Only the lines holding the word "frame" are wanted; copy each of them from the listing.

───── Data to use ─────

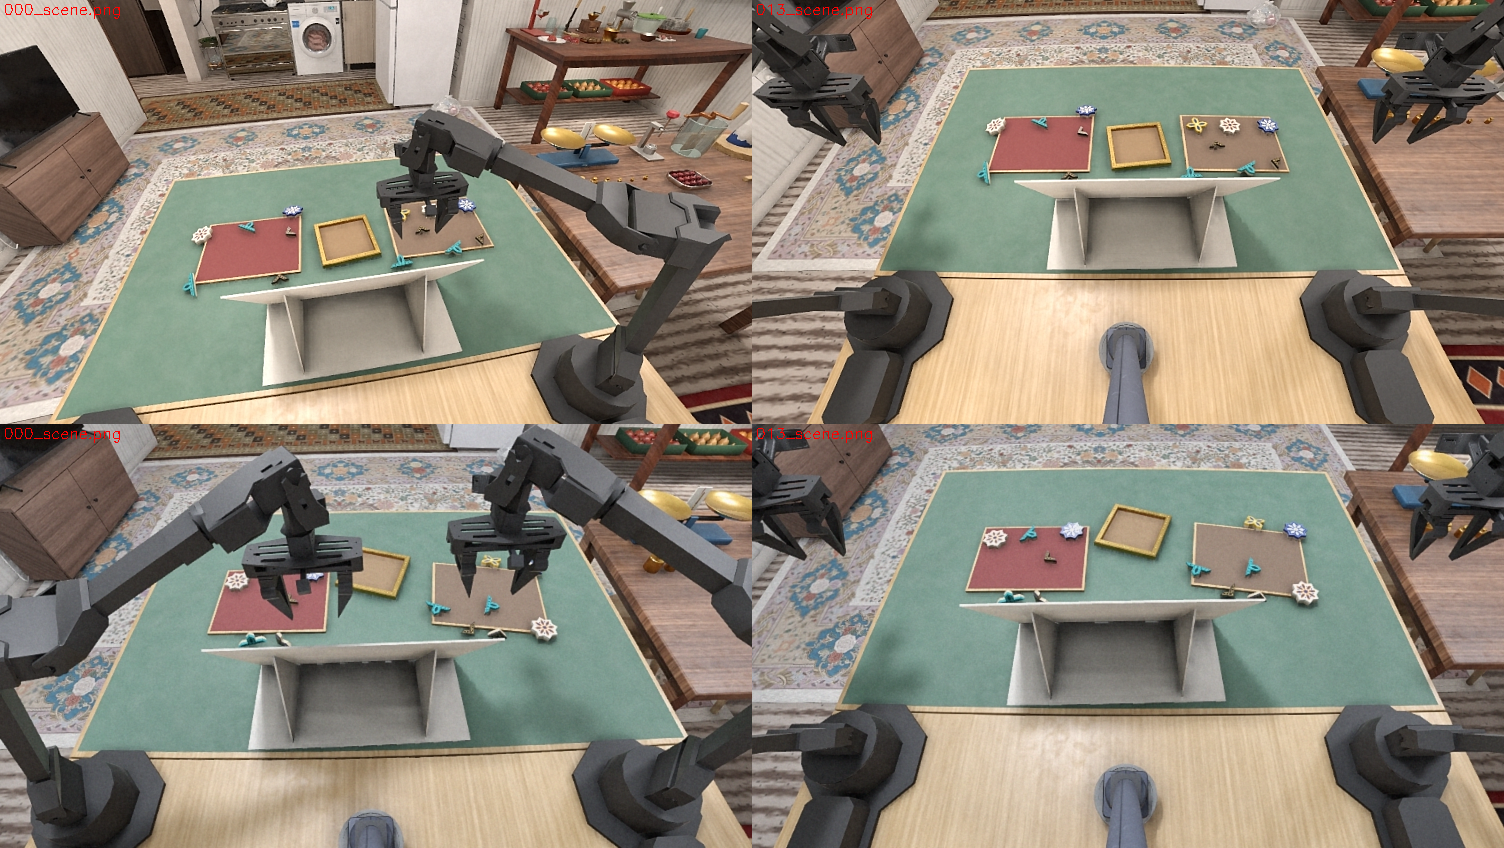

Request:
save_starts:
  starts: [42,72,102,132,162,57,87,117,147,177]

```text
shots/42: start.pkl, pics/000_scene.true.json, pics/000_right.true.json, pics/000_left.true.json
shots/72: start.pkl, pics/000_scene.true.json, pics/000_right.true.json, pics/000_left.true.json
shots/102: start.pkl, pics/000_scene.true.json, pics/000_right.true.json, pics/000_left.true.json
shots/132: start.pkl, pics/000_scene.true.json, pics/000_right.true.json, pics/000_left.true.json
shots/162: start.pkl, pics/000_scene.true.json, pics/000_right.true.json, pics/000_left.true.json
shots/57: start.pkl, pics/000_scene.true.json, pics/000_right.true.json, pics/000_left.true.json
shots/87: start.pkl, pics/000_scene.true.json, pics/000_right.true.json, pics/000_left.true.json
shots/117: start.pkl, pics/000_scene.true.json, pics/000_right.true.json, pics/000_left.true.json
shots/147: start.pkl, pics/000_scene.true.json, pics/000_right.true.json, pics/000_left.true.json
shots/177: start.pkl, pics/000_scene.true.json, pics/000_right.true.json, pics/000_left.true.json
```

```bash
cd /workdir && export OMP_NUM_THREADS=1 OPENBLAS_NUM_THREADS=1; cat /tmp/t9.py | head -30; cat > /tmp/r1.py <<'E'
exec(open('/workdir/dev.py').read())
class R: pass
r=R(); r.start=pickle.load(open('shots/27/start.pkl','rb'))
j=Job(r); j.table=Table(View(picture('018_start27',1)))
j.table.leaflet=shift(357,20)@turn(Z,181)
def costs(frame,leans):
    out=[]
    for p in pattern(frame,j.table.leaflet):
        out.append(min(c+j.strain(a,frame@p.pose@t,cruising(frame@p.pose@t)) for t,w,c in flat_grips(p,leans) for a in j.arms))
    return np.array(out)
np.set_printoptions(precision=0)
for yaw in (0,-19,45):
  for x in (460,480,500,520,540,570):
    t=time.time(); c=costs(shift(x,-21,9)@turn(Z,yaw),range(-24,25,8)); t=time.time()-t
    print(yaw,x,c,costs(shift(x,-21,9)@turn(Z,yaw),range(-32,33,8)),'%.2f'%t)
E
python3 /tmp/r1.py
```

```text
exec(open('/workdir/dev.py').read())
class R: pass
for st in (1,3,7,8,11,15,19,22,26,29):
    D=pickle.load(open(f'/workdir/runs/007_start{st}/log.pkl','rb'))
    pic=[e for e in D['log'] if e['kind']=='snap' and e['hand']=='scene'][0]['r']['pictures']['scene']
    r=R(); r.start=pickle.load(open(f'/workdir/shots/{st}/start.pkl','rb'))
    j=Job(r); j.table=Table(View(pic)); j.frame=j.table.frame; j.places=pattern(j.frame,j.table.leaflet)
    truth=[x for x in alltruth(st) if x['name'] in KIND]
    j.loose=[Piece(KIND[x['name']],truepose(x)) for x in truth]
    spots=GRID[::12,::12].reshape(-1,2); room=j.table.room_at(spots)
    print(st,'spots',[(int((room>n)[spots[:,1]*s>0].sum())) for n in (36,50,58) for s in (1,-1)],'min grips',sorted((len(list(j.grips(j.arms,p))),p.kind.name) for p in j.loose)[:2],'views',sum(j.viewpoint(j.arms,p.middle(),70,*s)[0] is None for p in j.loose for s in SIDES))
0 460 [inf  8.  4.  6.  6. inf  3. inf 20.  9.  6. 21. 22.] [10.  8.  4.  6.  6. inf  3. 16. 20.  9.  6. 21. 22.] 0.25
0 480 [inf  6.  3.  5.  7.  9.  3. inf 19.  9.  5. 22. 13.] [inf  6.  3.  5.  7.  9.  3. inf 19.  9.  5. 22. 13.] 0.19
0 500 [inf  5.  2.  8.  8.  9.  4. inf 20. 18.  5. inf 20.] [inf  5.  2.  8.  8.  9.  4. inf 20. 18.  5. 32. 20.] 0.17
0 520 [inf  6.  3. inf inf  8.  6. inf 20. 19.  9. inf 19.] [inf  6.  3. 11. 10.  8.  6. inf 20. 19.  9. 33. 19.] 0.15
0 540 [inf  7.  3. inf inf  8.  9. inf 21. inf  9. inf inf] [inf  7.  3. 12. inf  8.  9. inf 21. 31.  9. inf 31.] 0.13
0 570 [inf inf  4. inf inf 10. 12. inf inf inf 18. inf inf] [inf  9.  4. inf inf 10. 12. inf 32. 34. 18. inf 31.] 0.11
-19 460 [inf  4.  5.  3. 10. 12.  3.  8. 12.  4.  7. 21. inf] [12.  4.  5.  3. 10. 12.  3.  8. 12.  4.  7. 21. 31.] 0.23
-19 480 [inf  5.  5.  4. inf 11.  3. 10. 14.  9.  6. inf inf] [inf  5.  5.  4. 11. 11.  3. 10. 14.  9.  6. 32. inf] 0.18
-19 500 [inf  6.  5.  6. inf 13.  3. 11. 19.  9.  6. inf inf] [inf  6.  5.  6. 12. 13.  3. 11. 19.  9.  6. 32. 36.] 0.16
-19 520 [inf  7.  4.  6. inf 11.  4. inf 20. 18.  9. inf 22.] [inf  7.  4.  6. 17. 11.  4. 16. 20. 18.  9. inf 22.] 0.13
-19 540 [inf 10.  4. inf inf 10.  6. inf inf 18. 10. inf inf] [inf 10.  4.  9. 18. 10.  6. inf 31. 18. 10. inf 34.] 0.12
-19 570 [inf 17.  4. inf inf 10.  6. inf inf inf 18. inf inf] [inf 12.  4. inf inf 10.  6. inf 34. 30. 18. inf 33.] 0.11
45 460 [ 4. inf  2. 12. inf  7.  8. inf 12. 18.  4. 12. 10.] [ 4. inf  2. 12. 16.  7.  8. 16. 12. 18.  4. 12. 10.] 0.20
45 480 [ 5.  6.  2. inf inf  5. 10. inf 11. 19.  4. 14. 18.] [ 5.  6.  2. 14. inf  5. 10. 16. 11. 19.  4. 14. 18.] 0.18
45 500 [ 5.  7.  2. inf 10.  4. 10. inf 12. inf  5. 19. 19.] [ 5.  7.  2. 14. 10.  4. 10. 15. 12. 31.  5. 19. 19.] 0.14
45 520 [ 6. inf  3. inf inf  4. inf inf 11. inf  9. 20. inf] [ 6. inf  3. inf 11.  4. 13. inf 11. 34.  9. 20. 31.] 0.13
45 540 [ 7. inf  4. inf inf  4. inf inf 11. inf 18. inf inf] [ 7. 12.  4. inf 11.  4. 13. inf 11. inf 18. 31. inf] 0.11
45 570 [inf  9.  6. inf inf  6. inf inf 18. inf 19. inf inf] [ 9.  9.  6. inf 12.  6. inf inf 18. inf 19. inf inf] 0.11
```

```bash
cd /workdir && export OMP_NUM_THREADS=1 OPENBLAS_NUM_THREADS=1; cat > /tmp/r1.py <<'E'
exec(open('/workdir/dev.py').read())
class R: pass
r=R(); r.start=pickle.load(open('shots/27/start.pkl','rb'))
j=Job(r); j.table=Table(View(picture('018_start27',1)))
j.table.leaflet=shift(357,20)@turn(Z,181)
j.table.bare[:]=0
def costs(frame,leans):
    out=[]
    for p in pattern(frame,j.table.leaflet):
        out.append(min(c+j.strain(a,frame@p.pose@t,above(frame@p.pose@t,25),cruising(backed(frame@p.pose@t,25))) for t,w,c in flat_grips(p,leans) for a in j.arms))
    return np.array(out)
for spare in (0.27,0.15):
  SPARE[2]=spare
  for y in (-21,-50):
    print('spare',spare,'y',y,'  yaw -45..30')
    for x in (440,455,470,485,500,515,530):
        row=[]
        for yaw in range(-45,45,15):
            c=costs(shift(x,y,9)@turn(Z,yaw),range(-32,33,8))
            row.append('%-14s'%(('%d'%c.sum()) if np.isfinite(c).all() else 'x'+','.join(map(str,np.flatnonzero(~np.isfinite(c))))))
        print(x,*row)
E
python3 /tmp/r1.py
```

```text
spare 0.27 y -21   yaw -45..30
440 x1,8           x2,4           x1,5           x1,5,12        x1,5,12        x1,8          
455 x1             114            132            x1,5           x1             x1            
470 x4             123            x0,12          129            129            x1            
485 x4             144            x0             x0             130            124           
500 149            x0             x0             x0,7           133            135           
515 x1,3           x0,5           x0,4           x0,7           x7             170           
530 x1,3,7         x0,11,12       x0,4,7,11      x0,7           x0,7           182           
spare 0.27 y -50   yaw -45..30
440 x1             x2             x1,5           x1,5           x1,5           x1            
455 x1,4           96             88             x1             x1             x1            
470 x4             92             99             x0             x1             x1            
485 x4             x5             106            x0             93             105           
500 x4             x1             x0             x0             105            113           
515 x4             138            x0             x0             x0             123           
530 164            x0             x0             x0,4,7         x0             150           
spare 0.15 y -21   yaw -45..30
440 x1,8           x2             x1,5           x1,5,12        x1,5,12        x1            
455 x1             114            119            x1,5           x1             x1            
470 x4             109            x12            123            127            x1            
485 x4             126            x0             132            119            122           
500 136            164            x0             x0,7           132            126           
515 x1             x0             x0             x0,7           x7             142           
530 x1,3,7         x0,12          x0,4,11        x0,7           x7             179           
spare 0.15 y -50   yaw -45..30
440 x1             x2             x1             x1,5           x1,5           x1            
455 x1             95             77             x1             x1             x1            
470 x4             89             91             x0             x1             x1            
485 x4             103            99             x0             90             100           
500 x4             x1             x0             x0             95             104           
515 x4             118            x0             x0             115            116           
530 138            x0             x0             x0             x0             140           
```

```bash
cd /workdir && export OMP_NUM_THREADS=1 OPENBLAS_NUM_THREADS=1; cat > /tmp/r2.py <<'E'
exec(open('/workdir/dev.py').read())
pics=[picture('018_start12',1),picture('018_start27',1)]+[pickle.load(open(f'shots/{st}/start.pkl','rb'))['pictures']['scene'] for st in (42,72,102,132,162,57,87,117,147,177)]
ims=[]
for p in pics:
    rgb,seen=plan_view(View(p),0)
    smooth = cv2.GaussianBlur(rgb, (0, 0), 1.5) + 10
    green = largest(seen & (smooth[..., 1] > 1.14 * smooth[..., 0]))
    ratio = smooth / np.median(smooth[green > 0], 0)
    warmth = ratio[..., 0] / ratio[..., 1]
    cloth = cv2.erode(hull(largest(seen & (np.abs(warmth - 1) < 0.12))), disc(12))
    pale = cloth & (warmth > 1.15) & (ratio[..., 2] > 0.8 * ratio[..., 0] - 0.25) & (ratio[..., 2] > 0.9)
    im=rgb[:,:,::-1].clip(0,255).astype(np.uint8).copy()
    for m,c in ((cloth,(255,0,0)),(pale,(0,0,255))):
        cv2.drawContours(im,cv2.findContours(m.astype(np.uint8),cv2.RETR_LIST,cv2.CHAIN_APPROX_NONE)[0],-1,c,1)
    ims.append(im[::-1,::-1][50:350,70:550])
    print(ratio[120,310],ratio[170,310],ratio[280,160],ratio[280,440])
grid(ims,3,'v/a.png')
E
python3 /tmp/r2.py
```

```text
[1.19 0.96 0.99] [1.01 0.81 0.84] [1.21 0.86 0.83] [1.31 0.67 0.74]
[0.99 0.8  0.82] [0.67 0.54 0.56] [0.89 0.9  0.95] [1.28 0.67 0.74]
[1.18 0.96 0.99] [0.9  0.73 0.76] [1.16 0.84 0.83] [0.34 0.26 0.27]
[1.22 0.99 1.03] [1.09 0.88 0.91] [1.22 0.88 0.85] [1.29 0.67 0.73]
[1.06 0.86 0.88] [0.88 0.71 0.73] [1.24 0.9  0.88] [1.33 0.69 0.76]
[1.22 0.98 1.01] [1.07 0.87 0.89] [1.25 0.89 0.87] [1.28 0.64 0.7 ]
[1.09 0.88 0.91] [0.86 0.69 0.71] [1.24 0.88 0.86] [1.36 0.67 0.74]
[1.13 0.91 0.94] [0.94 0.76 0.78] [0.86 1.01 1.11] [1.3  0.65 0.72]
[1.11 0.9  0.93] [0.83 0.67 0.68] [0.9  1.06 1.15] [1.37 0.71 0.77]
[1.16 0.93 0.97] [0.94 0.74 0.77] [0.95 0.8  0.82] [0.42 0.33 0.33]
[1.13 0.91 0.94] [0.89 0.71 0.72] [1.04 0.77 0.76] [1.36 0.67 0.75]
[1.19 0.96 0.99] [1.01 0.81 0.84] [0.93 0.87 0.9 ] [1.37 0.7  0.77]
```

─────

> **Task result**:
def costs(frame,leans):
    for p in pattern(frame,j.table.leaflet):
        out.append(min(c+j.strain(a,frame@p.pose@t,cruising(frame@p.pose@t)) for t,w,c in flat_grips(p,leans) for a in j.arms))
    j=Job(r); j.table=Table(View(pic)); j.frame=j.table.frame; j.places=pattern(j.frame,j.table.leaflet)
def costs(frame,leans):
    for p in pattern(frame,j.table.leaflet):
        out.append(min(c+j.strain(a,frame@p.pose@t,above(frame@p.pose@t,25),cruising(backed(frame@p.pose@t,25))) for t,w,c in flat_grips(p,leans) for a in j.arms))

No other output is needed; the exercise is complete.